Here are a few ways to use this approach for writing and illustrating (and possibly other shortish forms of storytelling):

  • Analyse a story: After reading a short story, try to distil it into three big moods. These will be subjective, and you could quite easily do more than one version. It’s a useful way to compress both the story and your personal reaction to it into something you can examine.
    • Sometimes this is easier a little while after you’ve read the story, when the details have softened with distance.
  • Make your own list: Keep repeating the step above. This way, you’ll also have a deeper understanding of what you mean by the moods (and why), and why you like particular story-shapes.
  • Develop an idea: Take an idea (or image/object/aesthetic). Pick a story-progression you like.
    • Drop the idea into one of the three slots. See what ideas that suggests for the other two slots.
      • E.g. say you choose “fragments — facets — whole” and your idea is a bicycle courier on a penny-farthing bicycle.
        • Does that idea feel like a fragment? In that case, what else is going on in the world — other anachronisms? And then why — what’s the whole story? Time travel? These are the last bicycles built to last? This is likely to be a world-building story, widening out from a glimpse of an individual.
        • Or is the anachronistic (but jaunty) bicycle courier a larger facet of the story? What are the original glimpses which are made sense of by this magnificent personage? And how does their world fit them? This is less character-focussed, and personally it’s the idea that attracts me least.

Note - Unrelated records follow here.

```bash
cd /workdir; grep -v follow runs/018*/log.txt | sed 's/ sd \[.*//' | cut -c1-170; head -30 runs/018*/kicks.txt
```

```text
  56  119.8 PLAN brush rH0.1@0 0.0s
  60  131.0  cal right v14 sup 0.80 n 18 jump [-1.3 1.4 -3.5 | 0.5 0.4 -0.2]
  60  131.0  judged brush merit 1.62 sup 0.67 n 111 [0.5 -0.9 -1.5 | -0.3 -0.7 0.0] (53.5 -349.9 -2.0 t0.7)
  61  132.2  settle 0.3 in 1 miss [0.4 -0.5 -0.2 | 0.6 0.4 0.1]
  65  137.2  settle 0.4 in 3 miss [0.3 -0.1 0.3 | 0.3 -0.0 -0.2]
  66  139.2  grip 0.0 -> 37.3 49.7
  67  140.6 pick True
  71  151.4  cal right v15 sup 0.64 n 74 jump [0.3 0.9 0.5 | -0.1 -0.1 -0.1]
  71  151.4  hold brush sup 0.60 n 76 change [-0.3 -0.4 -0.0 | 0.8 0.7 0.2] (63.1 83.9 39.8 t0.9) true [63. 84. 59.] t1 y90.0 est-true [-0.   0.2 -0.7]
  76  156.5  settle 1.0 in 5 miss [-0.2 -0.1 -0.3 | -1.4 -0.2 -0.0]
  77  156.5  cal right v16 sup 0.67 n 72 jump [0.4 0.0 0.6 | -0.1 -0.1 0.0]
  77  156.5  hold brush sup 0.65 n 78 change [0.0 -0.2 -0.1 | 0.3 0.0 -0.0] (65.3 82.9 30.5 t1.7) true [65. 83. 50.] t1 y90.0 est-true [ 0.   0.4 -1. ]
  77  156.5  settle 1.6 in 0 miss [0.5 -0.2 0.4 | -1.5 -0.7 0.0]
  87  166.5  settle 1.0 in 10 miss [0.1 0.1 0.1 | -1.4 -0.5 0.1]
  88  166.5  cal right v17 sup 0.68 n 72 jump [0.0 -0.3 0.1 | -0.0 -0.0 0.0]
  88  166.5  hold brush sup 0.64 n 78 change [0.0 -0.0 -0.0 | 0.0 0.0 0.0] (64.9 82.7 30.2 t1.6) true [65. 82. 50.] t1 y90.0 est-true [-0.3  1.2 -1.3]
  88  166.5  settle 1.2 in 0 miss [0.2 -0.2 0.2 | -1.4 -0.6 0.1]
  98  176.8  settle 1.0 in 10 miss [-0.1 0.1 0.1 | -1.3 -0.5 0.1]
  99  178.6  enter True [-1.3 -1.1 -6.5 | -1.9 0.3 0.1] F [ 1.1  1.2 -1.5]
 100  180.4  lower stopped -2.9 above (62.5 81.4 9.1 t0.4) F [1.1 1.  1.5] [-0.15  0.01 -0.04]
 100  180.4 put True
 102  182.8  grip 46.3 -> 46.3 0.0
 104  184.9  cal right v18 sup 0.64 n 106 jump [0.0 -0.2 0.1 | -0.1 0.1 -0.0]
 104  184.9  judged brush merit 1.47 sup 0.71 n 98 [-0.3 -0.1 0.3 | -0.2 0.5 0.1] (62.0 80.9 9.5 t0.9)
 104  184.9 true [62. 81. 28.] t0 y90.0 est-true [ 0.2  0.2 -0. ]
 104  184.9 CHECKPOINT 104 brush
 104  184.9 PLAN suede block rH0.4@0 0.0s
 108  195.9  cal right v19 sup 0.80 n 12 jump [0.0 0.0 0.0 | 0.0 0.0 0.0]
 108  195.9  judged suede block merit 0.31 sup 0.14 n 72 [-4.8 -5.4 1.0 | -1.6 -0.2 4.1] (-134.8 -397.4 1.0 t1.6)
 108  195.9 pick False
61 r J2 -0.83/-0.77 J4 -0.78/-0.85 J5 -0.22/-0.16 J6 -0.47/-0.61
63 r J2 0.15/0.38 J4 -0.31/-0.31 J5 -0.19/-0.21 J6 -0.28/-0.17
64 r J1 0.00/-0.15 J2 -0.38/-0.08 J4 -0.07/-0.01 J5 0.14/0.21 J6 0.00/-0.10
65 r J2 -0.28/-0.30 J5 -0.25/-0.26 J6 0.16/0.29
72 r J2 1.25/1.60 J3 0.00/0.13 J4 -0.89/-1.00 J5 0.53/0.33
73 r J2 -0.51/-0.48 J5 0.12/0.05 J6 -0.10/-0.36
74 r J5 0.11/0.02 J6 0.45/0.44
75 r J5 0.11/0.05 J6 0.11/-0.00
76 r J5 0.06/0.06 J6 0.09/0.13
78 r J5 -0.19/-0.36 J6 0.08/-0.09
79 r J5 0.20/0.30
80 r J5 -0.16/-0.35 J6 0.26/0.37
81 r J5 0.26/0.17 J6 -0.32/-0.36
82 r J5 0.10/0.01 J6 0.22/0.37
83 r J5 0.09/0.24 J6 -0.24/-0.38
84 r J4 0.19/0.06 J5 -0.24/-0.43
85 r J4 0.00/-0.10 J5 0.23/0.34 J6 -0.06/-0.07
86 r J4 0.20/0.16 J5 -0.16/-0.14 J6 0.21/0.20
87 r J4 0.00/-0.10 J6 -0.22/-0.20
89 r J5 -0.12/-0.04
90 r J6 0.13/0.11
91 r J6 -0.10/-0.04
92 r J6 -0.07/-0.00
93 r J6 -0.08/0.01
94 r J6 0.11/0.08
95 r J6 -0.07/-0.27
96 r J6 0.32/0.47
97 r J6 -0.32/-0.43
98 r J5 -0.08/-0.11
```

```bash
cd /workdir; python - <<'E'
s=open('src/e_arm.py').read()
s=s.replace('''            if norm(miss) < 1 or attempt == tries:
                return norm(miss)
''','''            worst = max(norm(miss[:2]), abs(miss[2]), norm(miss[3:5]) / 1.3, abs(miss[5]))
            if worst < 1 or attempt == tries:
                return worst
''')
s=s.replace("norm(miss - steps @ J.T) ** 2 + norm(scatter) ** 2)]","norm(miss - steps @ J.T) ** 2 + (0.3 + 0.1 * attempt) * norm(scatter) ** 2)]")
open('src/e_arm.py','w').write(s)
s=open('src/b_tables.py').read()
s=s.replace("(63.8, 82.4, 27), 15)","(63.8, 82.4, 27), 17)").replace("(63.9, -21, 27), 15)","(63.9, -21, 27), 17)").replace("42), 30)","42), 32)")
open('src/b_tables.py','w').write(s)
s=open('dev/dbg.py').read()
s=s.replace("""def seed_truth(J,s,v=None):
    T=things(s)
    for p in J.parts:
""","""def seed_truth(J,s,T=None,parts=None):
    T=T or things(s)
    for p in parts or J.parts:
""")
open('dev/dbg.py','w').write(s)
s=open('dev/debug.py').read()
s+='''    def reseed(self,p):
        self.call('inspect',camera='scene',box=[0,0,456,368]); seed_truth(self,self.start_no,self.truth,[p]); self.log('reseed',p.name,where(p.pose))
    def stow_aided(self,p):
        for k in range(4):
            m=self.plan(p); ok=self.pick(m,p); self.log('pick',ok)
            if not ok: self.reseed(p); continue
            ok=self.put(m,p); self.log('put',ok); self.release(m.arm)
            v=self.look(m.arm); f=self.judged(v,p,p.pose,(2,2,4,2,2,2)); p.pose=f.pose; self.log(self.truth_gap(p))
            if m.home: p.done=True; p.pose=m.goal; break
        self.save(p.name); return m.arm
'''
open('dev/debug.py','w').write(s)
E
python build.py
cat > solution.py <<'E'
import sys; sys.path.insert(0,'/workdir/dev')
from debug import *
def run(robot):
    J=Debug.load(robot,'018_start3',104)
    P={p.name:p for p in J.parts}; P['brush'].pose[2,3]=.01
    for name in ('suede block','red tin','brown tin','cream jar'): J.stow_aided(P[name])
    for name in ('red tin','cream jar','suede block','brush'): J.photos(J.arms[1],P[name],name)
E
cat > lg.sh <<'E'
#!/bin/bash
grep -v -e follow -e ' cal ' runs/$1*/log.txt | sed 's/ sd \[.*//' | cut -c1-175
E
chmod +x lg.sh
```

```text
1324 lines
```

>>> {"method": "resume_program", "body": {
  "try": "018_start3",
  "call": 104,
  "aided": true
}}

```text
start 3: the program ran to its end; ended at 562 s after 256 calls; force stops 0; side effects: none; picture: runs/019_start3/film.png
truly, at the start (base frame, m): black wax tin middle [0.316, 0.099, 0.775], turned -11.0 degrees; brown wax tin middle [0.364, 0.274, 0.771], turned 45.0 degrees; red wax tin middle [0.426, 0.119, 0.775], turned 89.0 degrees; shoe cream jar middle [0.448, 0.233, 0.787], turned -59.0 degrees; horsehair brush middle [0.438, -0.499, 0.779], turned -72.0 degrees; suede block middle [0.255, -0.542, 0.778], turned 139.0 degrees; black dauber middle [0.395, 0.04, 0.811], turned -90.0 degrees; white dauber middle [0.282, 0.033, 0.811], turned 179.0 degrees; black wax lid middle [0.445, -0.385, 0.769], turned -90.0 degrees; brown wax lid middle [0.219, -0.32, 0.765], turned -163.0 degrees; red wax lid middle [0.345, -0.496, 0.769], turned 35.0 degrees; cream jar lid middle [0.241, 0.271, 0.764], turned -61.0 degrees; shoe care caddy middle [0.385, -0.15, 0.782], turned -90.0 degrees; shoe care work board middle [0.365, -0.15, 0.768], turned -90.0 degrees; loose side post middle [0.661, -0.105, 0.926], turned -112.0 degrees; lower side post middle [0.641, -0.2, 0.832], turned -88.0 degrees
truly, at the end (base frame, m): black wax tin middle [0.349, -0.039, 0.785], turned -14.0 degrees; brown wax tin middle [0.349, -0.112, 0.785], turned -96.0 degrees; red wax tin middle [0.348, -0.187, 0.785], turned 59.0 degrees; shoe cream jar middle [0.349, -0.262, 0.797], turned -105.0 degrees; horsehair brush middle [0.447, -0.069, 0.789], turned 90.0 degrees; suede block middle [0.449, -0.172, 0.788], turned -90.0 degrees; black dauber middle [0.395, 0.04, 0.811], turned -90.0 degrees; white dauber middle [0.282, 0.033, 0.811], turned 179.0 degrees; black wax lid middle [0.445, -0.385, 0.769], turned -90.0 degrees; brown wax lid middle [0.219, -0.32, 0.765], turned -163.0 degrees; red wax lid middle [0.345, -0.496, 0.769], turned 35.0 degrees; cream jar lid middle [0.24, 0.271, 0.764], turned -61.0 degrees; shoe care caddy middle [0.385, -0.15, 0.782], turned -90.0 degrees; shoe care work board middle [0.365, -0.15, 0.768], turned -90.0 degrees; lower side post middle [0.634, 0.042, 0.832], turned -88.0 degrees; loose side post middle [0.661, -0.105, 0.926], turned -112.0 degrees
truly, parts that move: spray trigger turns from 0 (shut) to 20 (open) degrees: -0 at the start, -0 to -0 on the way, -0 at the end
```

        • Or if the solution and reward of the story is the realisation of the reality of this tweed-clad courier, then the first two sections might be about building up the puzzle, the oddities and idiosyncrasies of this person (an ever so slightly jarring day-in-the-life), before letting the reader know what they’re actually riding. This is more of a twist ending.
        • (This approach work equally for an illustration — either a three-panel story or a way to choose a scene to illustrate).
    • Once you have images to match those three moods, you’ll probably need to consider the links and impetus, how each connects and moves on to the next. This is fun and fairly self-explanatory.
  • Strengthen a story: Think of a story you are working on. Look for a story-shape that appeals to you and/or resonates with the draft. See where you could strengthen the story by enhancing (or being more deliberate about) some of those moods.
    • Note: Some of these story shapes are more common in certain genres. You can pick a shape that obviously suits the type of story you’re working with. “Door – something through it — pushed back (with lingering knowledge)” is a very common old-school ghost story structure (it fits most of my favourite M.R. James stories).
    • But you don’t need to find an ‘appropriate’ shape — it’s fun to work against the grain. You could, for example, tell/illustrate a fairy-tale romance with a mood of gathering horror.
  • Reinterpret/riff on a story: Pick an existing story (or one you’re illustrating) and choose the WRONG mood progression, and retell/illustrate it according to that.
  • Remix: Randomly select three moods and find a story-shape you want to play with (resolution — horror — meet cute?). Or randomly select three images to drop into a particular story-shape, and try to make them work as a story.
  • Shortcuts: This has been useful for getting people who aren’t used to thinking in terms of narrative structure to quickly develop a story.

Which short stories are these based on? I haven’t included the reference-stories in this post because some of these progressions are spoilers and a few are very vague memories, and some of them are extremely subjective interpretations — my personal reactions to a story I knew was intended to create a different effect, but had an unintended but intriguing impact on me. Further, many shapes are distilled from or common to a genre or style. I’m keeping better lists now!